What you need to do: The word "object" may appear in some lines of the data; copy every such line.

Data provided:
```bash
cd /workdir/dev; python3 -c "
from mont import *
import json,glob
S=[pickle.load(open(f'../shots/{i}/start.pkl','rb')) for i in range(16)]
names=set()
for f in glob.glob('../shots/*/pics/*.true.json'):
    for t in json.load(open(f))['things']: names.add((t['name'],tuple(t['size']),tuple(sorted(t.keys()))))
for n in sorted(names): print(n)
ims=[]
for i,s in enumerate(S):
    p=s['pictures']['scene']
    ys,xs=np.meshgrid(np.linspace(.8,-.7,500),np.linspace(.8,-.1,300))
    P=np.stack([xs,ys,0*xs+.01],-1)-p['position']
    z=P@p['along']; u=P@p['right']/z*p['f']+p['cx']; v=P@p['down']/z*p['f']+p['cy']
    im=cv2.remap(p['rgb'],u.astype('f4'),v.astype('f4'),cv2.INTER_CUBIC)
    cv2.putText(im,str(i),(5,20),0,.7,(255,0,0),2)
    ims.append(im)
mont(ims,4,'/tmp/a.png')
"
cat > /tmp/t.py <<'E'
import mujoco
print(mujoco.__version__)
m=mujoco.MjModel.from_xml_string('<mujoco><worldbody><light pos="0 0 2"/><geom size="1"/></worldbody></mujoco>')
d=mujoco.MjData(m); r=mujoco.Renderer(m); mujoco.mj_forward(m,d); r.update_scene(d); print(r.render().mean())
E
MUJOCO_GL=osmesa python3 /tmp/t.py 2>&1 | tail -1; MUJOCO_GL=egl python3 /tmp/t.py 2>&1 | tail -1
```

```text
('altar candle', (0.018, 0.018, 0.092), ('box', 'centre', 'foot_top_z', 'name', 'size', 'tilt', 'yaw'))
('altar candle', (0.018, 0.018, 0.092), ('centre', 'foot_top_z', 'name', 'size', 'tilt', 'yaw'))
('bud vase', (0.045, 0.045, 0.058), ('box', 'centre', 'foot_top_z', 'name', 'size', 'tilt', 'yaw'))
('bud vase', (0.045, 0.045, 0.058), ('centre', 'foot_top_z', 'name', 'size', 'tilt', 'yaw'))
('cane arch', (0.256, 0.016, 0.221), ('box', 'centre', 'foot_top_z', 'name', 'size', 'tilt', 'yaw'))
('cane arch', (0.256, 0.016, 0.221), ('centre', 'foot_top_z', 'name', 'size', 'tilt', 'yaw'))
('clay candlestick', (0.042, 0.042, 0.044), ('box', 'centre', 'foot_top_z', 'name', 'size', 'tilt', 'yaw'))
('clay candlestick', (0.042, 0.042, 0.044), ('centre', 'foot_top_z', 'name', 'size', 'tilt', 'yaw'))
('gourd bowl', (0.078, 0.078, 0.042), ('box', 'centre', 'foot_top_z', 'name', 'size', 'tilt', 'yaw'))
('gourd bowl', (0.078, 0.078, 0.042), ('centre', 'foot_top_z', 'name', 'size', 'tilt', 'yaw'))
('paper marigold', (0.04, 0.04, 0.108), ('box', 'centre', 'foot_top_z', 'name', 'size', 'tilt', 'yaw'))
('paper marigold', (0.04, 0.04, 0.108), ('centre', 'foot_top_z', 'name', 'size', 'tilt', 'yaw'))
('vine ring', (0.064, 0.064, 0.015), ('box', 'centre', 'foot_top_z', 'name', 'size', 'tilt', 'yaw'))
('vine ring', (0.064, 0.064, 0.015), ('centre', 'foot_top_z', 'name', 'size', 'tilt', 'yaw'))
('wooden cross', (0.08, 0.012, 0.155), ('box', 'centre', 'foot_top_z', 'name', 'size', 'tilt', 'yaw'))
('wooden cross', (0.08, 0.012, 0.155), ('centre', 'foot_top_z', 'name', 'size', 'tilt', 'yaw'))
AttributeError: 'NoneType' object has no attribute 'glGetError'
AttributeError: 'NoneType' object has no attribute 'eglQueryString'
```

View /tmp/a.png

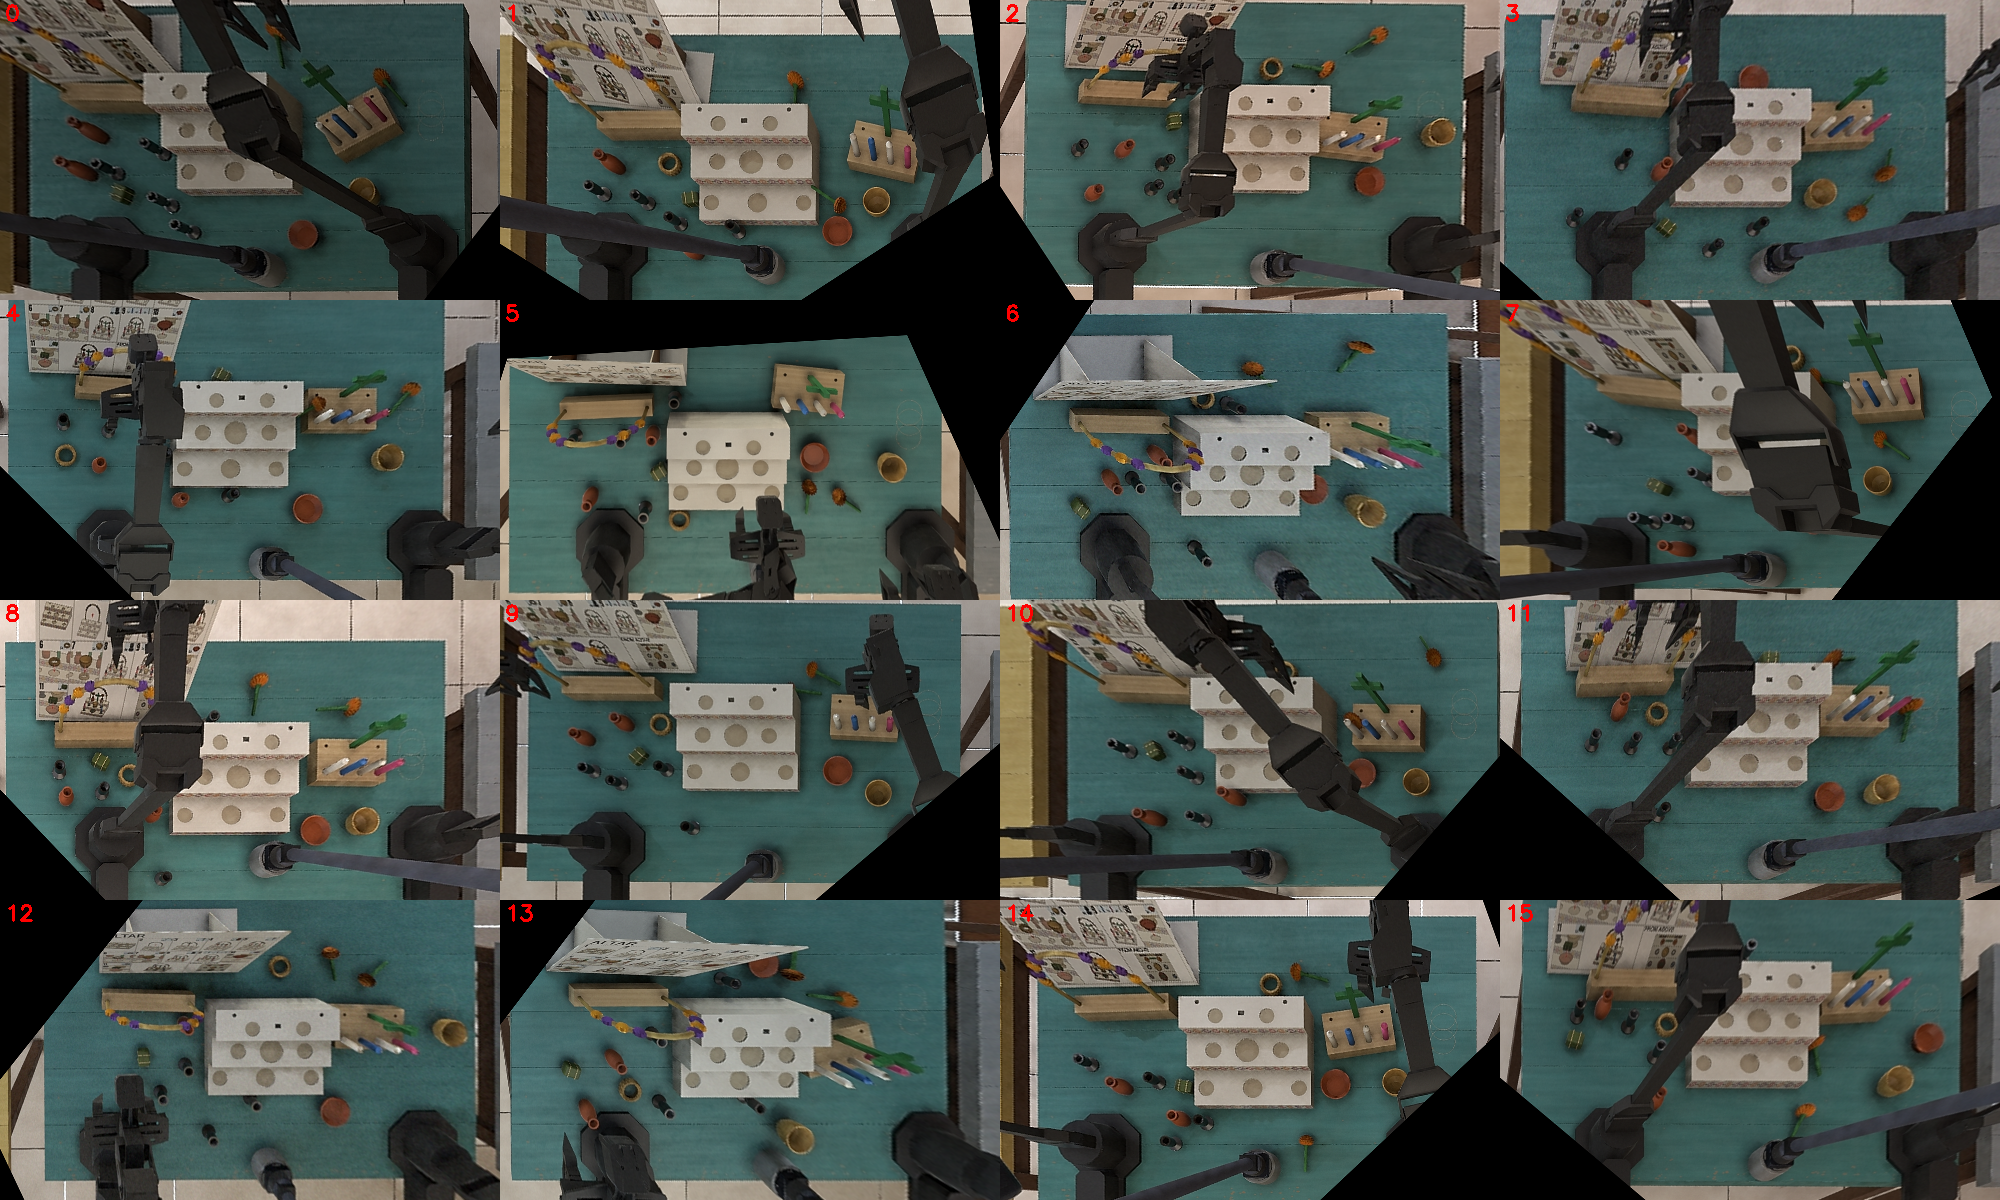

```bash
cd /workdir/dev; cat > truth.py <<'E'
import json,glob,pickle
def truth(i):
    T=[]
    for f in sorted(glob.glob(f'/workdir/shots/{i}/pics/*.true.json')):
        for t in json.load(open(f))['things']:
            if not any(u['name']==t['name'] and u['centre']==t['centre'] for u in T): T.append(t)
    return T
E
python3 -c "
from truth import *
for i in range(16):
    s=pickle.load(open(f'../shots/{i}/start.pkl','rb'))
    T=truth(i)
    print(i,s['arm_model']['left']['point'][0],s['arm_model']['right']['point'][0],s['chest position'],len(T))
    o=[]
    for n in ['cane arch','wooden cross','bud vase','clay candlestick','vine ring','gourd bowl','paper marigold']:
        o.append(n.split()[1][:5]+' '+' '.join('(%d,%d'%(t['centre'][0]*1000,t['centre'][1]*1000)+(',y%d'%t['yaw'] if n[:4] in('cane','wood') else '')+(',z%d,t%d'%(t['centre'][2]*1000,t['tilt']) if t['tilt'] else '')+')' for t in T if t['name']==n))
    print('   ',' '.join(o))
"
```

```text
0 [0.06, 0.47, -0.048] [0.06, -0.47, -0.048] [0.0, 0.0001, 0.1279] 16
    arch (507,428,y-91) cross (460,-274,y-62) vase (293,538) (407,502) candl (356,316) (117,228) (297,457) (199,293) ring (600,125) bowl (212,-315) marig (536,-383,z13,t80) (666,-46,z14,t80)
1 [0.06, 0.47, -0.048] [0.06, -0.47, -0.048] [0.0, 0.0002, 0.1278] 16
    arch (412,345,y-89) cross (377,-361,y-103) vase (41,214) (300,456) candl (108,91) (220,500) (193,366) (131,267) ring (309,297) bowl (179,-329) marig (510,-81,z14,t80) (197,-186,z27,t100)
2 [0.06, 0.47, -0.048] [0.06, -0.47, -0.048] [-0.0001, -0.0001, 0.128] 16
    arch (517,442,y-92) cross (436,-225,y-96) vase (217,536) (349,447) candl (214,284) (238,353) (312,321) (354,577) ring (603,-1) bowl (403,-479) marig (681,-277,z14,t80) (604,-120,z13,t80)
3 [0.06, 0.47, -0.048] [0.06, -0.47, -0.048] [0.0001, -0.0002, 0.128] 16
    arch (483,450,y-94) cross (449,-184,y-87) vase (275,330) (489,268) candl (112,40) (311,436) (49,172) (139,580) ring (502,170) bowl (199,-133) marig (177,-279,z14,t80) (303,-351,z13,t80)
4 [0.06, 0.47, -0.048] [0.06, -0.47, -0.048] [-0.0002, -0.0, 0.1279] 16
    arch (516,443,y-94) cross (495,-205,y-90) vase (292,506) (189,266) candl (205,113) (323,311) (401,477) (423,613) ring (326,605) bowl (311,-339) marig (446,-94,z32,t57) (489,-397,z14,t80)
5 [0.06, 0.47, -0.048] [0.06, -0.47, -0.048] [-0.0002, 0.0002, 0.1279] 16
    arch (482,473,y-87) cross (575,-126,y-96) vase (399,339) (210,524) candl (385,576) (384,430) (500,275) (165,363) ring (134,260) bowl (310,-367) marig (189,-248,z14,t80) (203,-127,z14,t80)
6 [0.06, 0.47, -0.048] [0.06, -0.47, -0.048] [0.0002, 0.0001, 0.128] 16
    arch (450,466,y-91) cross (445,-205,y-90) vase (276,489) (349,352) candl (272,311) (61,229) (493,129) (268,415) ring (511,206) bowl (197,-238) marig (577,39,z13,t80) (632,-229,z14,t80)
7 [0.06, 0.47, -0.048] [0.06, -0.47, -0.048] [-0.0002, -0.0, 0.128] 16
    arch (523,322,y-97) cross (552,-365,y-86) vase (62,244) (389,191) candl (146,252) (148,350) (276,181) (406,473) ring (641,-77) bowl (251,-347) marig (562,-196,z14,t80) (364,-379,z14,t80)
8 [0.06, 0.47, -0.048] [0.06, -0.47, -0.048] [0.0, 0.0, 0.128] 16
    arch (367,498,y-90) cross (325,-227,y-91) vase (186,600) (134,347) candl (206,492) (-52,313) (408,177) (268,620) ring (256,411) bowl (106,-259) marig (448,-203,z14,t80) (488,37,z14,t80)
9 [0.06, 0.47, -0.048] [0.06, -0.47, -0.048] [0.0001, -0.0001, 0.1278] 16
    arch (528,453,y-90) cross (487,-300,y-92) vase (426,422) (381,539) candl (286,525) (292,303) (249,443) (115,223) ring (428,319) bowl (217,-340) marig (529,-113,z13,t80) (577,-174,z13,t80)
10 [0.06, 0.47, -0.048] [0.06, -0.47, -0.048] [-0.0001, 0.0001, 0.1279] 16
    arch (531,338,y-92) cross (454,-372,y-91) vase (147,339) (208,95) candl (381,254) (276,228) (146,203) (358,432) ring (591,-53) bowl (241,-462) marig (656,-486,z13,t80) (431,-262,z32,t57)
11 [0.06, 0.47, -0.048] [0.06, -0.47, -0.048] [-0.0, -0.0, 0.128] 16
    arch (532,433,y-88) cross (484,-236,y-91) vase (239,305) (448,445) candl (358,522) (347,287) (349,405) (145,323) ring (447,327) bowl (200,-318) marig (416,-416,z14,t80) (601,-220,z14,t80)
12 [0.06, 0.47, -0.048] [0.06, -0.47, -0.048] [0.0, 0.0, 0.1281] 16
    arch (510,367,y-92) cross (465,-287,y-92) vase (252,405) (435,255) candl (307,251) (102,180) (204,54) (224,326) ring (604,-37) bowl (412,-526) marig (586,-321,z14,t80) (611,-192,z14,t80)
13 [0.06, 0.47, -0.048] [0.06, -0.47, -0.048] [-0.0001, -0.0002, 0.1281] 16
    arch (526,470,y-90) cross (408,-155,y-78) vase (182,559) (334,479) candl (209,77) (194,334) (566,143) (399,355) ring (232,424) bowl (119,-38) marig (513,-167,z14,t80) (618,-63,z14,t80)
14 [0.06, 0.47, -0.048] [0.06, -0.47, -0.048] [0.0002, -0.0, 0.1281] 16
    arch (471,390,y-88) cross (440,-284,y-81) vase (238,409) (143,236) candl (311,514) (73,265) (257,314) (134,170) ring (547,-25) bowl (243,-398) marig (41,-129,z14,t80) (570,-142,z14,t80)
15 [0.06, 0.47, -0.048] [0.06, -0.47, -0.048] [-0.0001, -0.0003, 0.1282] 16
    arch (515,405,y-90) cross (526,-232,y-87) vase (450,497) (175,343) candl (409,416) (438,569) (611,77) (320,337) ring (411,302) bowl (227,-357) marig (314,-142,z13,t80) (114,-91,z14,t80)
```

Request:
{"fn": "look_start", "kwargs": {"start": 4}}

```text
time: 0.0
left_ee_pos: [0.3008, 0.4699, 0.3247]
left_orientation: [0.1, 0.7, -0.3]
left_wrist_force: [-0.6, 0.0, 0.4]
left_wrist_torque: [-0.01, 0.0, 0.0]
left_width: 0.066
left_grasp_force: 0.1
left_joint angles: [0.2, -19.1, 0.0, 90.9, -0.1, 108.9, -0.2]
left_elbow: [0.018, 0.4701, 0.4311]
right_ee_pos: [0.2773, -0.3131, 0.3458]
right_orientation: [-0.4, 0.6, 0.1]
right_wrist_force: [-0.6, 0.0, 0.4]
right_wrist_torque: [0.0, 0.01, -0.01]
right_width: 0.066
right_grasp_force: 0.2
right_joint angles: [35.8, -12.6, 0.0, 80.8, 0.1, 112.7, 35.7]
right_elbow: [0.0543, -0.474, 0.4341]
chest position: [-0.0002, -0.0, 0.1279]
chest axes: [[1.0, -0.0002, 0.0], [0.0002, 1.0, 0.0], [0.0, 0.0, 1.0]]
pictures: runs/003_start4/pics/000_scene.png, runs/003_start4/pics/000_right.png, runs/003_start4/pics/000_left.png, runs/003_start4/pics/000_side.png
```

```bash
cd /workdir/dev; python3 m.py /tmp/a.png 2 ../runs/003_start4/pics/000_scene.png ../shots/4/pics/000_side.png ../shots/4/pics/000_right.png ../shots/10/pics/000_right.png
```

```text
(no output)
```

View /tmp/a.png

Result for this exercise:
AttributeError: 'NoneType' object has no attribute 'glGetError'
AttributeError: 'NoneType' object has no attribute 'eglQueryString'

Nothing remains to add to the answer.